Disgrâce : Le roman de John Mawxell Coetzee adapté au Théâtre des deux rives à Rouen

Le roman de John Mawxell Coetzee qui traite de la disgrâce d'un homme en Afrique du Sud en période de post-Apartheid fait l'objet d'une adaptation par Jean-Pierre Baro et Pascal Kirsch: un drame psychologique et politique tout en finesse à découvrir sur la scène du Théâtre des deux rives à Rouen (Seine-Maritime) du 20 au 23 mars 2018.

Disgrâce : Le roman de John Mawxell Coetzee adapté au Théâtre des deux rives à Rouen

Disgrâce suit la déchéance de David dans l'Afrique du Sud post-apartheid. © Simon Gosselin

Par Elodie Laval

Avec Disgrâce présenté au Théâtre des deux rives à Rouen du 20 au 23 mars, Jean-Pierre Baro signe une première adaptation d'un roman sous une forme théâtrale. Le metteur en scène nous explique ses choix:

Pourquoi avez vous choisi ce texte? Qu'est ce qui vous a interpellé dans l'écriture de J.M. Coetzee?

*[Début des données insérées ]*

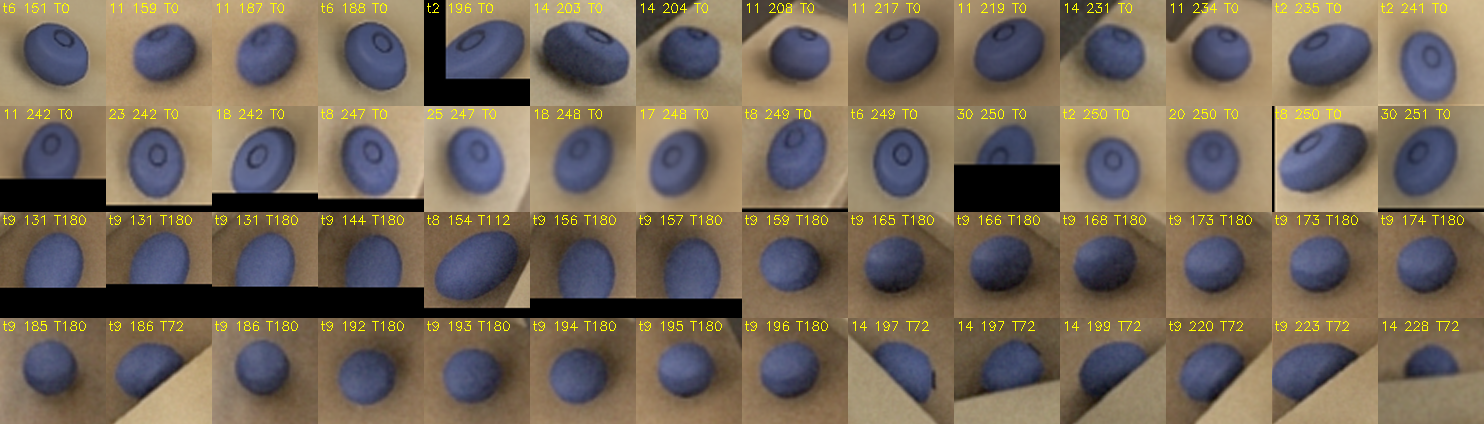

"Le roman retrace la longue descente aux enfers d'un homme nommé David qui n'est pas raciste mais qui vit dans l'Afrique du sud post-apartheid et qui a connu l'apartheid. Coetzee se demande si on peut vivre normalement dans un pays où les autres sont opprimés juste à nos côtés. Sa réponse est non. Cet homme subit la vengeance et la disgrâce. Ce texte me permet de parler des colons européens, de m'interroger sur les conséquences aujourd'hui des années de colonisation."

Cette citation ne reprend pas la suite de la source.